Life Decisions and Coaching - One of the most obvious benefits of a personal board of directors is their ability to give you advice during major life decisions such as a career change, relocation, etc. There is wisdom in the presence of a strong group of advisers. If you choose your board wisely there is a good chance that someone on your board has already walked through the situation you are facing at any given time. Even if they have not experienced it personally, chances are that one of them will have a connection to someone that has. This form of social capital can be very beneficial when making your way through life, giving you a forum to filter your ideas and decisions.

Coaching is another aspect of having a personal board that can benefit one greatly. Having quality people around to coach you as you walk through life enables you to avoid unnecessary mistakes. Why pay the price yourself for a stupid choice when you can learn from someone who already has. Make it clear to your board that you value their experience and desire for them to share it with you, no holding back. Coaching is another reason why it is important to have leaders on your board. As I said before, leaders love making other leaders so coaching is a natural part of this and one that you should emphasize if your personal board will be of any impact.

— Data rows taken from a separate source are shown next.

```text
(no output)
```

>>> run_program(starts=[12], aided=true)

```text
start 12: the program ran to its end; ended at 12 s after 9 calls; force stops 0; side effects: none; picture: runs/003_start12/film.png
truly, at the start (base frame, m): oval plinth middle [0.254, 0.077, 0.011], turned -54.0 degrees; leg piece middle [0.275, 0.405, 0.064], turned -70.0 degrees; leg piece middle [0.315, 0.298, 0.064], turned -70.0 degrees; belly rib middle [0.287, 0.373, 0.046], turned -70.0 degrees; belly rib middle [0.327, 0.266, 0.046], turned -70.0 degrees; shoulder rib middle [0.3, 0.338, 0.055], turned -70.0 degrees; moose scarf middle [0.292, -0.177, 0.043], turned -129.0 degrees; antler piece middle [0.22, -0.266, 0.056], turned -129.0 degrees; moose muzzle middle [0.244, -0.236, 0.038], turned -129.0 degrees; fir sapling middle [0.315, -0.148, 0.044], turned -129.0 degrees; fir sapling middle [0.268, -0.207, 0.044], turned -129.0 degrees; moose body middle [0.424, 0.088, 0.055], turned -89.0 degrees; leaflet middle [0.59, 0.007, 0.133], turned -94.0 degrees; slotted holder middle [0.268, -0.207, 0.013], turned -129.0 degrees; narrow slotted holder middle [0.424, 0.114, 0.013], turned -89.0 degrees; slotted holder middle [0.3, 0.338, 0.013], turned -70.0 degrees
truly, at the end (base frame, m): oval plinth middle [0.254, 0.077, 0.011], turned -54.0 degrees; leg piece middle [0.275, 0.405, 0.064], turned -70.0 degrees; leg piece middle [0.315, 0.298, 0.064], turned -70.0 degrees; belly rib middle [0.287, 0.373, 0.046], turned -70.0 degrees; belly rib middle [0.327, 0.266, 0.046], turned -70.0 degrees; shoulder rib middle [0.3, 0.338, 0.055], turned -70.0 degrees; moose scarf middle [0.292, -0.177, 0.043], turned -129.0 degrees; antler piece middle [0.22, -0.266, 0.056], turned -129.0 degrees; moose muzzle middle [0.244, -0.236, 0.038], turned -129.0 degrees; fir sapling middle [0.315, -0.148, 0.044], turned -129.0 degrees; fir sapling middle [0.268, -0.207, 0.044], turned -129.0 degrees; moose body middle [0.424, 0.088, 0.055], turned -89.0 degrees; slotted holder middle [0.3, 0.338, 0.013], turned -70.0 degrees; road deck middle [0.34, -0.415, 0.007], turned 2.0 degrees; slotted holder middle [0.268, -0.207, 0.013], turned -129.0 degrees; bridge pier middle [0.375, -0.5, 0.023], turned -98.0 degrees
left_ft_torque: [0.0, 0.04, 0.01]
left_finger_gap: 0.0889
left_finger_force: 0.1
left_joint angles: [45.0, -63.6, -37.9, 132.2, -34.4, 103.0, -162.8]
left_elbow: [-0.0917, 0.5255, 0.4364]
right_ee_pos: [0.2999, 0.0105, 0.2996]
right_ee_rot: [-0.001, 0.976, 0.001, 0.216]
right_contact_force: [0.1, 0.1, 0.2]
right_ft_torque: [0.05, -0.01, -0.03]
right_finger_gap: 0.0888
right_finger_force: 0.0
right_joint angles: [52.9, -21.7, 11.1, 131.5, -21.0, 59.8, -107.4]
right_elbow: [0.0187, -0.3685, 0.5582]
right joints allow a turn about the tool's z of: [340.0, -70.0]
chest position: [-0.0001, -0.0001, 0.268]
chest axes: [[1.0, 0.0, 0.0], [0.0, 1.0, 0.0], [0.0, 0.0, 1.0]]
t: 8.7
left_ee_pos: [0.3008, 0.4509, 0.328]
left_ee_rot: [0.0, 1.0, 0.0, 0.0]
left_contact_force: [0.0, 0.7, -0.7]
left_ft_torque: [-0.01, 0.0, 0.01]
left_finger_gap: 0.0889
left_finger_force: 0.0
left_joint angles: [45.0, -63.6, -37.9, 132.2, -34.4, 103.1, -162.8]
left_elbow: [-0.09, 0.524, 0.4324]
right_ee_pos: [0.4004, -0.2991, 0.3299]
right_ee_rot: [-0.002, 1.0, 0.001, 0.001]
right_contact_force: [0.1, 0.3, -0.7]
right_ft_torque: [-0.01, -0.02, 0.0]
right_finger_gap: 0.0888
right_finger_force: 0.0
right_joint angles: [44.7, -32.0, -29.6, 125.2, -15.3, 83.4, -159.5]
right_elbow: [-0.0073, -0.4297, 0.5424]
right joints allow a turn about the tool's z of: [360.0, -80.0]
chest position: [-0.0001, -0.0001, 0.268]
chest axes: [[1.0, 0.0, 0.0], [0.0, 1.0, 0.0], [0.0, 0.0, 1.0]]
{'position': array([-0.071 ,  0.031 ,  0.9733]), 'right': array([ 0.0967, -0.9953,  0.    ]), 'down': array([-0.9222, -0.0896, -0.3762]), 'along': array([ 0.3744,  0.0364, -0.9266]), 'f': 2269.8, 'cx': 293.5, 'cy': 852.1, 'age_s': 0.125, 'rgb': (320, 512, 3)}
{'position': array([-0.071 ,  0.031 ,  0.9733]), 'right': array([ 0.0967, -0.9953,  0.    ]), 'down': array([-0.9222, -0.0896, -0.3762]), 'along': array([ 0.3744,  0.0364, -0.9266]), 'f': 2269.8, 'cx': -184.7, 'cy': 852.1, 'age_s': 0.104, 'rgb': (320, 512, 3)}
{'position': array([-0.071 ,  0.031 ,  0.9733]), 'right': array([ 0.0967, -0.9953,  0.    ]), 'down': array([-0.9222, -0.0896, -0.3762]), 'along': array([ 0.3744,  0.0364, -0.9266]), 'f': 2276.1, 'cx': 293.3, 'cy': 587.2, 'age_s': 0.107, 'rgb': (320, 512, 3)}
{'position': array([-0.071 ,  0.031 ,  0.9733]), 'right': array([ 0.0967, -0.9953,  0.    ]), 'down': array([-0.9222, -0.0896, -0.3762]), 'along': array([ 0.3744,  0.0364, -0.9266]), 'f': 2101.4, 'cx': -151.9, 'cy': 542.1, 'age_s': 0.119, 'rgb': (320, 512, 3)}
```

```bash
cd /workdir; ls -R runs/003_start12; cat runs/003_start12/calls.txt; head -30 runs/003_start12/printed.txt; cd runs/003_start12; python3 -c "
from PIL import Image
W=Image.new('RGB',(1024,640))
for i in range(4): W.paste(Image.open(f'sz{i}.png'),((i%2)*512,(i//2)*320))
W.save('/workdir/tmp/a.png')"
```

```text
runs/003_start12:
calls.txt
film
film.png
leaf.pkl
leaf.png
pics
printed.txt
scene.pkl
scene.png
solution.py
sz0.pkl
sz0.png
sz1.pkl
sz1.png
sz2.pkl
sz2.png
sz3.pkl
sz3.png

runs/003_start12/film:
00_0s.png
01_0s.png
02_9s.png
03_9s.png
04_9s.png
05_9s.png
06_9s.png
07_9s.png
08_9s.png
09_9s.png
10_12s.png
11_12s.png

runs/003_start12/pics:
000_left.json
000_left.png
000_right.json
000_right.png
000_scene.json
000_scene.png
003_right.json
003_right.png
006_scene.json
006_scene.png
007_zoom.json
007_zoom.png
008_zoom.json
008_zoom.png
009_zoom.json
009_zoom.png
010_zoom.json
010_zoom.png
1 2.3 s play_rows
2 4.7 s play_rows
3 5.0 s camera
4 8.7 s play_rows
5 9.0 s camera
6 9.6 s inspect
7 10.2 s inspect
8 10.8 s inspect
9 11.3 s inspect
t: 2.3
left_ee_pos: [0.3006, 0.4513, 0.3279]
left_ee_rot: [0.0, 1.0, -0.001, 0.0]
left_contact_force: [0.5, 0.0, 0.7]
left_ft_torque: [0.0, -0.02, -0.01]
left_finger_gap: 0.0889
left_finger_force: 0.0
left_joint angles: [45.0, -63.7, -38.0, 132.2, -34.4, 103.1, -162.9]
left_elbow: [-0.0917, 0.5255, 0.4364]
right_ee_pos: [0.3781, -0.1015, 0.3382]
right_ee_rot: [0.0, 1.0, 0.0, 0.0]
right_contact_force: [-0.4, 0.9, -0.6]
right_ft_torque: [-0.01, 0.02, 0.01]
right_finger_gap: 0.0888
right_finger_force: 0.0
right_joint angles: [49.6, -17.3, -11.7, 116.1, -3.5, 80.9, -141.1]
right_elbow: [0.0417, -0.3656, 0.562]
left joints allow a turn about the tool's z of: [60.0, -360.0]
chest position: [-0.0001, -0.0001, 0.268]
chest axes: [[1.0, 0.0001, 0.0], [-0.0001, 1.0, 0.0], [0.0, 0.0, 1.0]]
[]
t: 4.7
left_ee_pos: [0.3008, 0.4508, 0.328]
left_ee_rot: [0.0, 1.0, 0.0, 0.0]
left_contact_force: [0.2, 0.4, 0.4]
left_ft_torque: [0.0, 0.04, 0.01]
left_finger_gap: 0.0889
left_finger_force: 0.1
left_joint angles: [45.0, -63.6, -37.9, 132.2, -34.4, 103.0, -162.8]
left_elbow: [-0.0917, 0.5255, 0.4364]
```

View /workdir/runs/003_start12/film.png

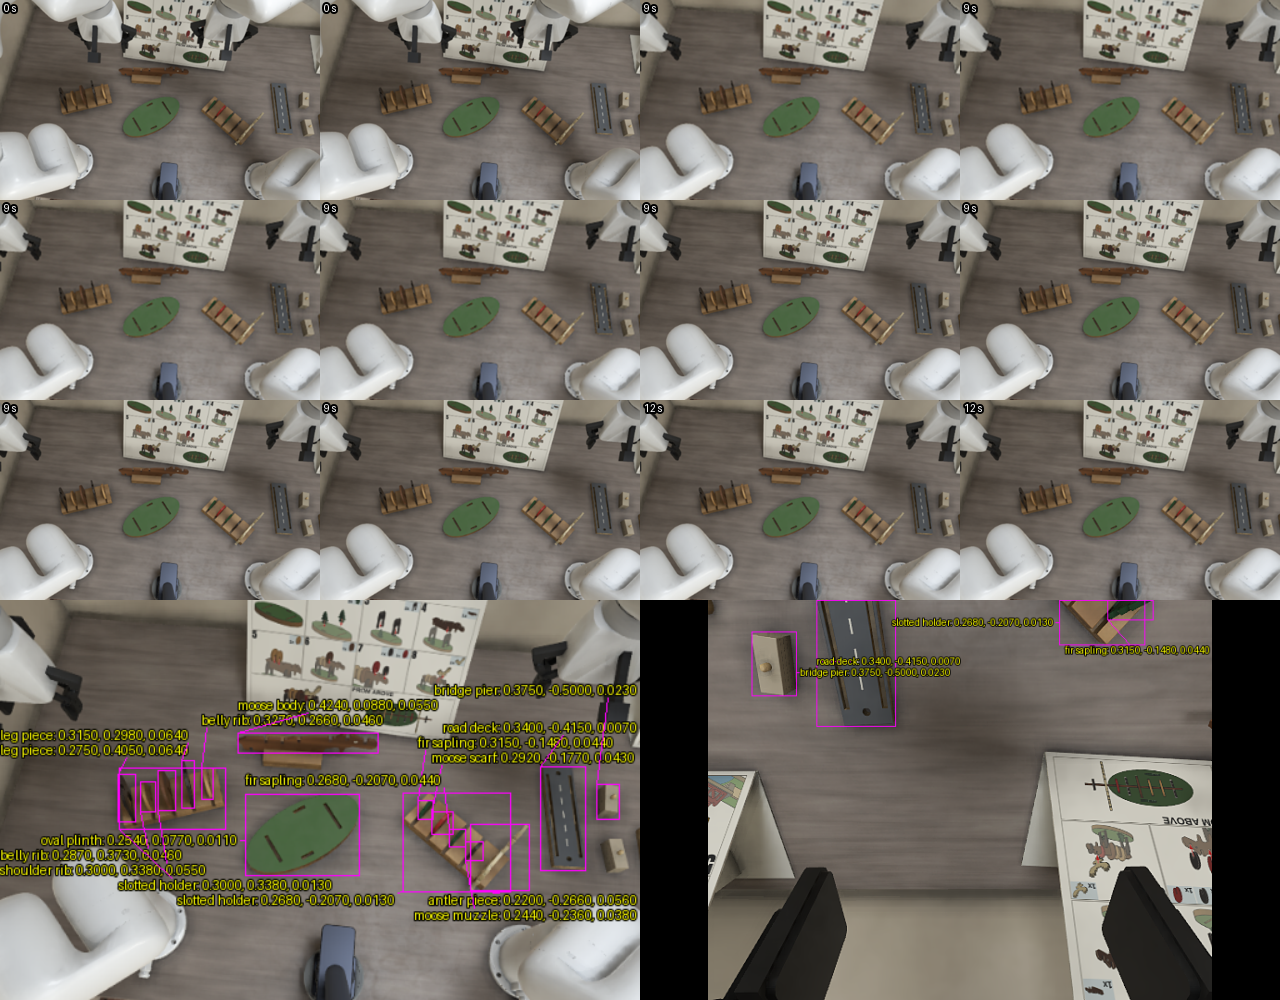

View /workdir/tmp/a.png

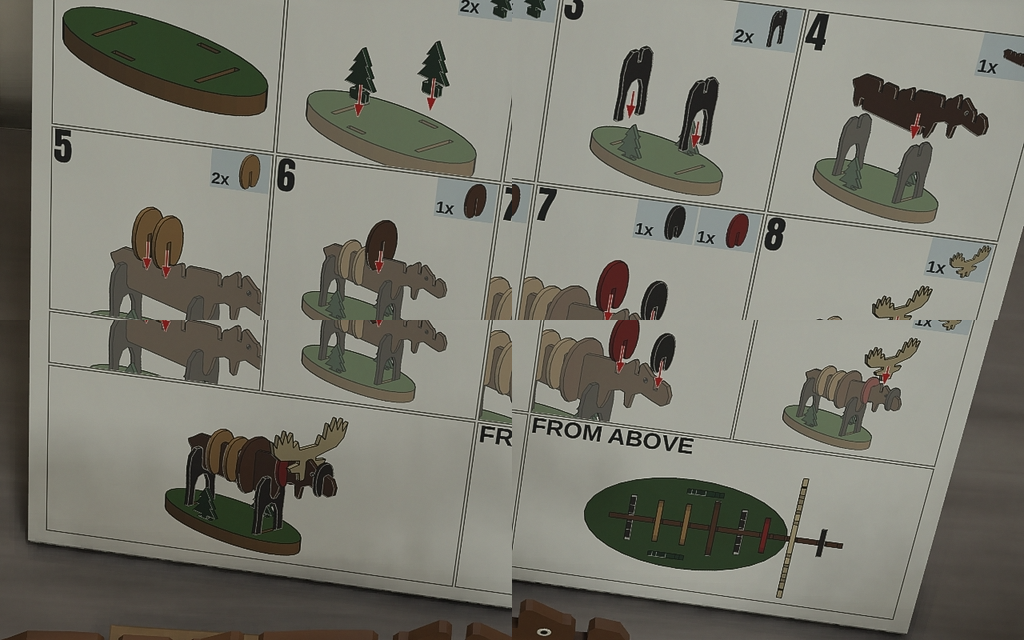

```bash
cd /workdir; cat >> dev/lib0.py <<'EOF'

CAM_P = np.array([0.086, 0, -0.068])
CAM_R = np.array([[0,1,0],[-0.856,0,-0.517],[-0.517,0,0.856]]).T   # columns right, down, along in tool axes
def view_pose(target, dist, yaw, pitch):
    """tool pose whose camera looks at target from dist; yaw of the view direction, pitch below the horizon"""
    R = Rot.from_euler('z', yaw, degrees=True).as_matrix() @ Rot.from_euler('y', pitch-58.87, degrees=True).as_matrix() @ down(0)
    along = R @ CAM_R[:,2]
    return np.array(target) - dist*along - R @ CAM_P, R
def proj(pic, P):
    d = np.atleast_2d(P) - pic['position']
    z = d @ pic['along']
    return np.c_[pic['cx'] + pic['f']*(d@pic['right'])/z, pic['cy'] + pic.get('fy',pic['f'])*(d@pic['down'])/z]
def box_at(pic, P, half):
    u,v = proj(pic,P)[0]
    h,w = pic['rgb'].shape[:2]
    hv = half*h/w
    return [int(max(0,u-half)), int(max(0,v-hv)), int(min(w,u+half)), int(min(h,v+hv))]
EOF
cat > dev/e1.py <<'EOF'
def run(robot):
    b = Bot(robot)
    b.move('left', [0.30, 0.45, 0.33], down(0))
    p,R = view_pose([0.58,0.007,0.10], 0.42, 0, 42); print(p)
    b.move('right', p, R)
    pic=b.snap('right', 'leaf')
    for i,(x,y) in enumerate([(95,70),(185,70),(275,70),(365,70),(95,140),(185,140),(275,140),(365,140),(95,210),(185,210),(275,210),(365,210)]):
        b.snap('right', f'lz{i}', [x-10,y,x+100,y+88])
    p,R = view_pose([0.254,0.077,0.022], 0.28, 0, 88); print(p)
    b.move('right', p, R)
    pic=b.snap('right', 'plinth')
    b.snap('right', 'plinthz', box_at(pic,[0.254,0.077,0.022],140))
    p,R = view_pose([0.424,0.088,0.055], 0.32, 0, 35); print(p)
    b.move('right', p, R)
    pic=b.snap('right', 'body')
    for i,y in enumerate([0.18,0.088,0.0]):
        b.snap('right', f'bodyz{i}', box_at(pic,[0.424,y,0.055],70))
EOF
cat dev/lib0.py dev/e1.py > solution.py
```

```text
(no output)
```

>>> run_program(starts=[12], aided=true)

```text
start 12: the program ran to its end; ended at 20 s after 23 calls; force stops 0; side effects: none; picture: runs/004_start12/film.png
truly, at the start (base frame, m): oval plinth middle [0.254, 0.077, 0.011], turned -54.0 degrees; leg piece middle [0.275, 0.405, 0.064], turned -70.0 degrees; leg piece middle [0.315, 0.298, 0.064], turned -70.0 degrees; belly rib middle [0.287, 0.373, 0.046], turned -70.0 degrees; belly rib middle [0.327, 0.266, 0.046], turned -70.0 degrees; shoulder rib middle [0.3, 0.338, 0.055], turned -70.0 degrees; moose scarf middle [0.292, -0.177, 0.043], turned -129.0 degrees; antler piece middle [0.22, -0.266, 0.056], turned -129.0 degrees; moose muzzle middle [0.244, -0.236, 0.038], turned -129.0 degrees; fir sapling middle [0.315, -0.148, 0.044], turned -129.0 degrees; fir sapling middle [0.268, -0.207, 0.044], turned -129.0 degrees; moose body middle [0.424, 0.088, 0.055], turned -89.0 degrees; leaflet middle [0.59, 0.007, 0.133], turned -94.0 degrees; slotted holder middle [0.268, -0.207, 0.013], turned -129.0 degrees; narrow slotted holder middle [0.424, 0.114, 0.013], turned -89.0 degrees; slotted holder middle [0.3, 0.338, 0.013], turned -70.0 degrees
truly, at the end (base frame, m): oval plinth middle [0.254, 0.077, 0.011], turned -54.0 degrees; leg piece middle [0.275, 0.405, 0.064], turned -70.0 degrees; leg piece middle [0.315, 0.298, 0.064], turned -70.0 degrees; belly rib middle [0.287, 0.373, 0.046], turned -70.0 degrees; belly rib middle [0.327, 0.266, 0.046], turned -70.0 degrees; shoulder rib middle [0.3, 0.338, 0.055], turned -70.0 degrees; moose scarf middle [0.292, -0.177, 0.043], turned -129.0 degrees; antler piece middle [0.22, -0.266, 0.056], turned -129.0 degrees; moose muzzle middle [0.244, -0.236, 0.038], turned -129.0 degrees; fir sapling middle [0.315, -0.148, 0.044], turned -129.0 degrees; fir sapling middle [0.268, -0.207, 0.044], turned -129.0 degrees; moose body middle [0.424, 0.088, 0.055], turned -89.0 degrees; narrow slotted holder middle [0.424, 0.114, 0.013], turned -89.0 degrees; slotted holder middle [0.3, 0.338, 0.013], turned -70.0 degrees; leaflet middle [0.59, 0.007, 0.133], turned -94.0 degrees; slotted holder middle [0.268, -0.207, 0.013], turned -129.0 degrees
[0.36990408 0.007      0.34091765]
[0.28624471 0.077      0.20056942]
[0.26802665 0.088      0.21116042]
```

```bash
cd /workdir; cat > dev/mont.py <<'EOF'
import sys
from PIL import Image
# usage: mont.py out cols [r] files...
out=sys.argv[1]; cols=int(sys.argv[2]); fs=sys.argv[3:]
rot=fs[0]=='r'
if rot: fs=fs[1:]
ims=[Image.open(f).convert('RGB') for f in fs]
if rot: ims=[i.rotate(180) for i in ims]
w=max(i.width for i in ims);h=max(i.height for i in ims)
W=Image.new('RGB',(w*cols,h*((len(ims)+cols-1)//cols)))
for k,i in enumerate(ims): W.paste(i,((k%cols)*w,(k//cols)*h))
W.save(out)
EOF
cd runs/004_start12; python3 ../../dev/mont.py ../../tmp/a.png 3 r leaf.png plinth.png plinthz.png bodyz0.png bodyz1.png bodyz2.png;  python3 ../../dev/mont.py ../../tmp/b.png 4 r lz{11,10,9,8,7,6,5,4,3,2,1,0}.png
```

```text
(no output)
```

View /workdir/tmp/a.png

Celebration - Up to this point there has been a lot of talk about principles, life skills, etc. These are all very valuable things, but by themselves can be somewhat lifeless. For me, one of the most important aspects of surrounding yourself with a close group of advisers and friends is that of celebration. Successes, victories and fun times are only as great as the people you have in your life to share them with. One of my dreams has always been to have the money to take a group of my close friends and mentors on a vacation every few years. They wouldn’t have to do anything, but show up, I would take care of the rest including airfare, accommodation, food and whatever we were doing for entertainment. This dream is so exciting because it represents, in my opinion, what is best about life, time spent in quality relationships with the people you love. Climbing a mountain is fun, climbing a mountain with a group of good friends is more fun.

I think that in order for a personal board of directors to really thrive there must be an aspect of celebration among all the members. When someone has a child, celebration. When someone gets a promotion, celebration. Aaron Stern, pastor of The Mill, a college group of around 1,400 at New Life Church, once said that true friendships are measured not by how much a person is there for you during the hard times, but how much they celebrate with you during the good times. True friends are genuinely happy when you succeed, no jealousy, no envy, just joy. This is rare, but it’s good and it’s what makes friendships worth fighting for….and what makes celebration a necessary part of any personal board of directors.

At the start of the first post on this subject I shared that all of this had come about as a result of a conversation with my friend Beau Suder. The conversation is ongoing, as it usually is with us, and he brought up an important point a few days ago. His concern was that as we build a personal board of directors, or as he calls it, advisory council (I think he’s sometimes suspicious of my love for business metaphors) we don’t view members through the lens of, “what can I get from you,” but rather with a heart to serve them as well. I couldn’t agree more.

There is no doubt that when we are young we have less to offer in the way of experience, skills, etc. thus the need for a board in the first place, but it doesn’t mean we should view our relationship with members as a one-way street with us at the receiving end of all the benefits. Find ways to take care of your board in whatever ways you can. Don’t make it hard for them to coach and guide you. AND, understand that one day, when you have gained experience, knowledge and understanding you may be asked to mentor or advise in some capacity…do it!